Plástico. Un material útil y, en muchas ocasiones seguro… Pero, en otras, conlleva una seria amenaza y muy real para el planeta. Y es que el 91% de este material, según National Geographic, no se recicla. Además, de acuerdo al World Wildlife Fund (WWF) o Fondo Mundial para la Naturaleza, la mitad del plástico que utilizamos es de un solo uso.
Desde el WWF también afirman que ocho millones de toneladas de plástico van a parar cada año a los océanos. Por esta y otras razones, cobra fuerza el movimiento "Zero Waste", que consiste en llevar la guerra al plástico más allá del reciclaje.

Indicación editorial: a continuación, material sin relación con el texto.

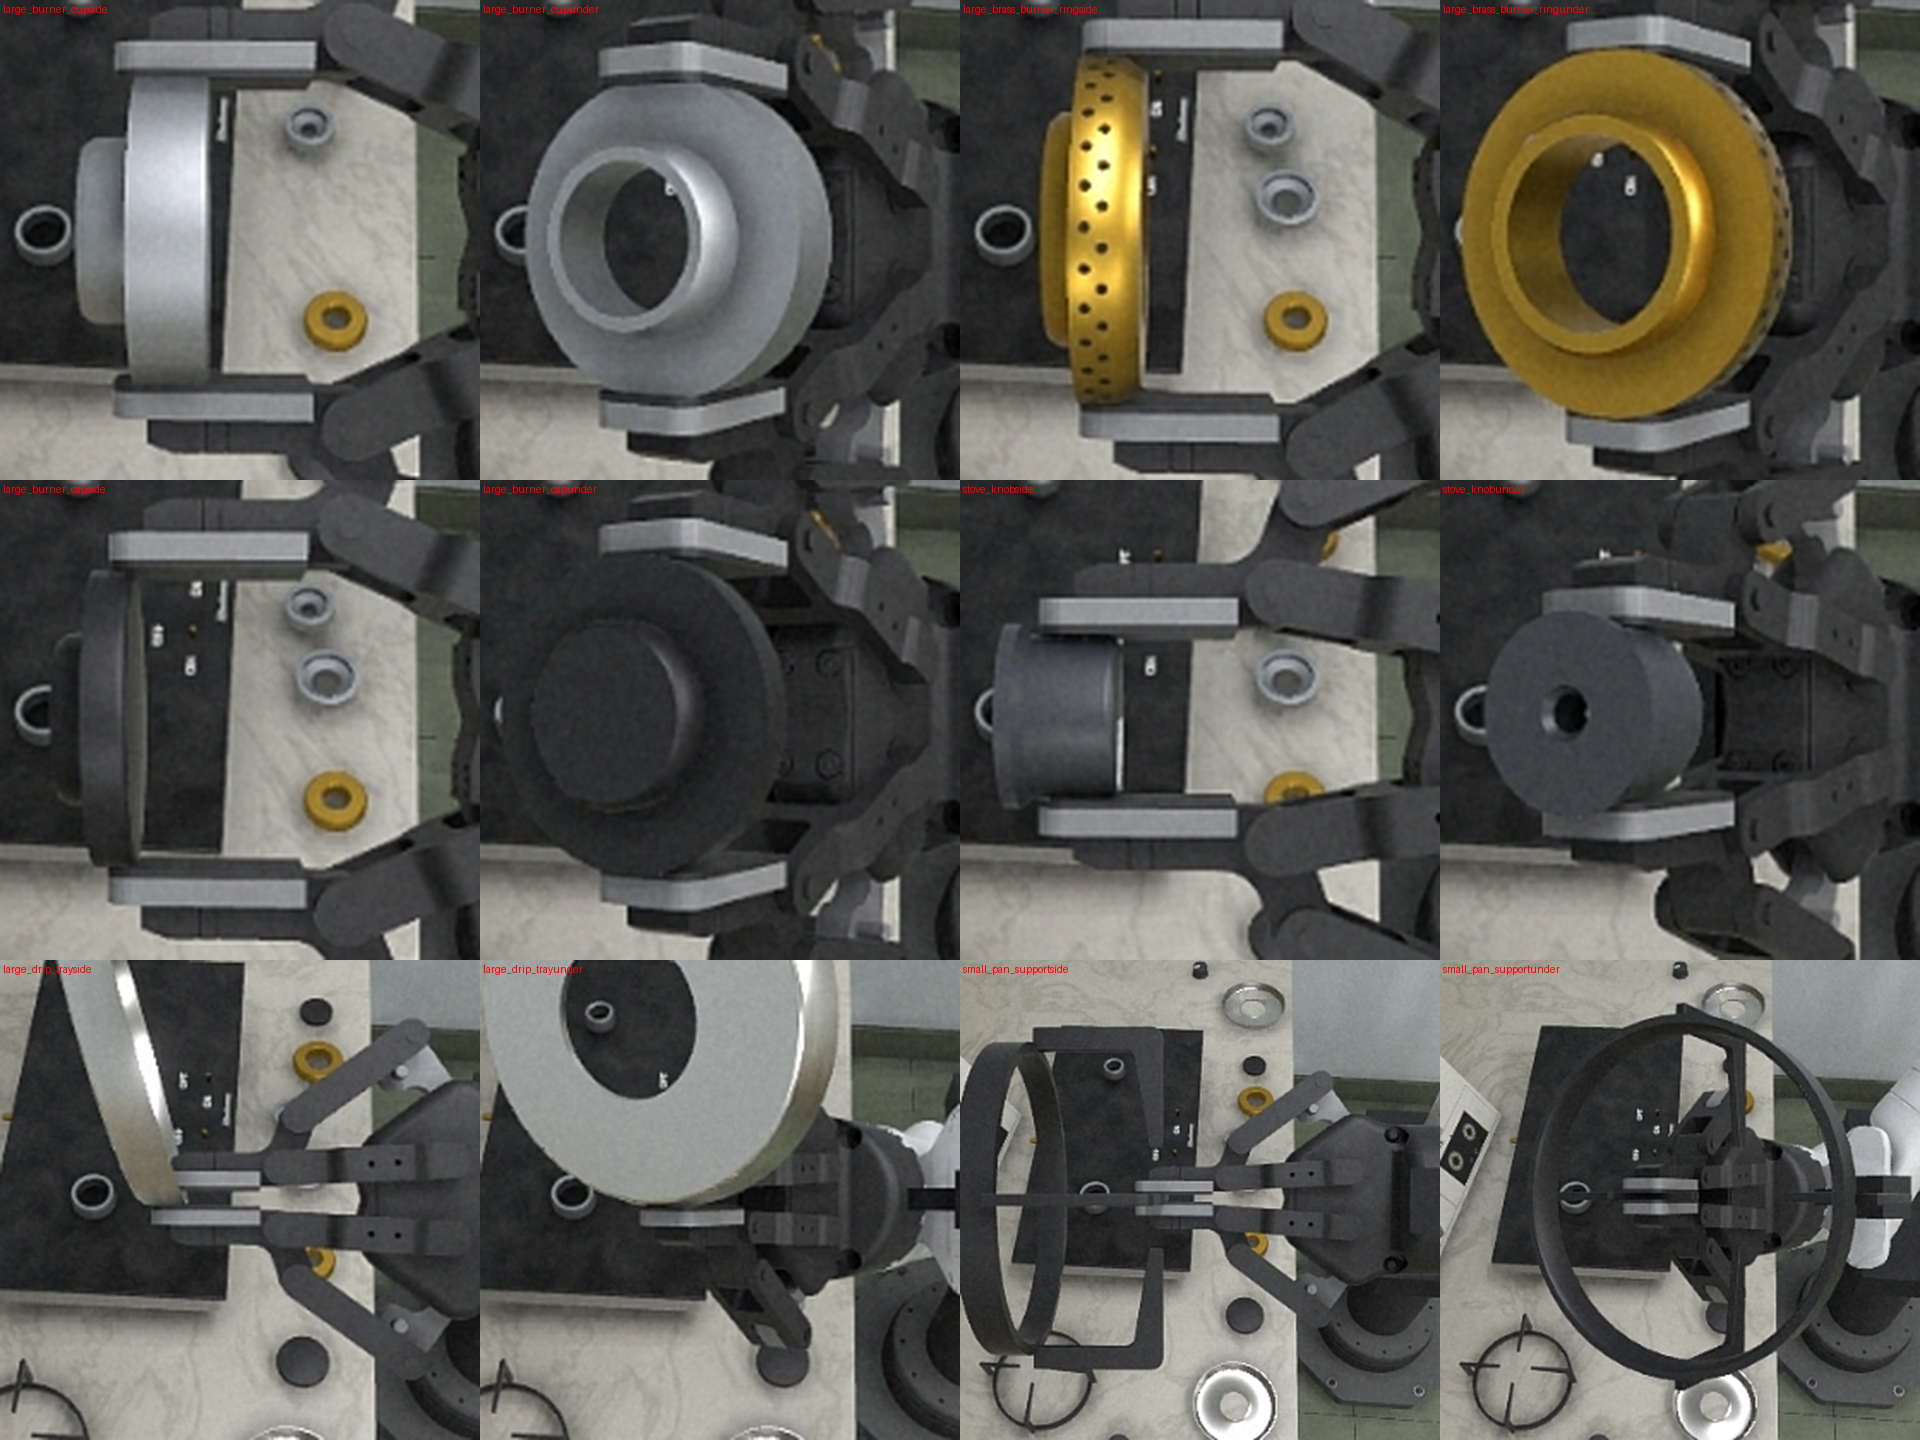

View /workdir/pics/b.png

No solo se trata de tirar los envases al contenedor amarillo, o de reutilizarlos, sino que hay que disminuir al máximo su uso y para ello, cada vez hay más alternativas.
Filtros de agua
A pesar de que haya que cuidar su gasto en actividades como el baño, beber agua es esencial para la salud. Sin embargo, la tendencia a comprar agua embotellada, cuya botella irá a la basura rápidamente, es una forma más de generar desechos de plástico.
Según Greenpeace, cada año se generan 500 mil millones de botellas de plástico. Y pueden tardar 450 años en descomponerse, según la organización Oceana (oceana.org).
No caer en ello es fácil: una cantimplora o botella reutilizable basta para transportar el agua y beber donde sea. Las hay hasta del propio plástico, pero para usar muchas veces y además seguro.
Bolsas de tela
Ir de compra suele implicar salir de la tienda con bolsas de plástico que, finalmente, terminarán en la basura y, muy probablemente, en nuestros océanos. Especialmente aquellas que utilizamos para comprar la fruta y pesarla antes de pagar.
Según la ONU, son, una vez más, 500 mil millones las bolsas que se gastan al año en todo el mundo y tardan, de acuerdo con Oceana, unos 400 años en descomponerse.
Para evitar todo esto, las bolsas de tela o de materiales reutilizables son una alternativa cada vez más extendida.
Higiene sólida
Champús, geles de baño, cremas hidratantes, aceites corporales, exfoliantes, limpiadores faciales… ¿Cuántos productos de cosmética e higiene pueden haber en un cuarto de baño? ¿Y cuántos botes de plástico pueden terminar, mes a mes, en la basura cuando se van agotando estos productos?
Por suerte, existen alternativas y cada vez son más las marcas que apuestan por ofrecer una gama de productos sólidos naked (que no necesitan envase).
Cepillos y peines
Lavarse los dientes o cepillarse el cabello son parte de la higiene diaria. Pero, así como los peines pueden terminar desgastándose, el cepillo de dientes hay que renovarlo cada cierto tiempo y, ¿dónde acaba el anterior? Efectivamente, en la basura, en los océanos, y generando residuos plásticos. "Yo uso un cepillo de dientes de bambú", explica Neil, un seguidor del "Zero Waste", quien dice que es "una alternativa biodegradable al cepillo clásico de plástico". Existen también de otros materiales, como las fibras de maíz.
Maquillaje sólido
Además de la higiene, ¿qué ocurre con la belleza? A la hora de maquillarse, el plástico suele ser el envase de bases de maquillaje, pintalabios, iluminadores… Pero, al igual que con la higiene, las marcas se están concienciando y empiezan a ofrecer alternativas.
"Yo uso una base de maquillaje sólida que tiene una pequeña sujeción de cera de candelilla vegana y, además de maquillarme, hidrata mi piel porque es rica en aceites como el de coco", explica Nuria, que también tiene un iluminador y un pintalabios de esas características.
Vasijas de cristal
Comer fuera de casa puede ser algo esporádico, como hacer en un pícnic o celebración al aire libre, o también algo habitual, dependiendo del tipo de trabajo y jornada laboral. Y, cuando no se eligen restaurantes para ello, la comida puede comprarse envasada o traerse de casa… en vasijas de plástico.
Algunos son de un solo uso, otros son reutilizables, pero no todos son aconsejables para el microondas o para guardar de forma correcta los alimentos. Por eso, la alternativa más saludable y ecológica está en las vasijas de cristal.
Cubertería y vajilla
¿Qué ocurre en las fiestas de cumpleaños, pícnics, y otras celebraciones? Muchas veces, en lugar de sacar la mejor vajilla de porcelana y la cubertería de plata; optamos por el plástico, bien porque el plan es en el exterior, bien porque así la tarea de limpiar tras el evento es más sencilla.
No obstante, hay alternativas: los vasos, platos, e incluso algunas veces los cubiertos, pueden ser de papel si se buscan desechables. Pero también existe cubertería y vajillas de madera, fibras de bambú, o de maíz: "pesa poco, se puede utilizar muchas veces y es biodegradable y compostable.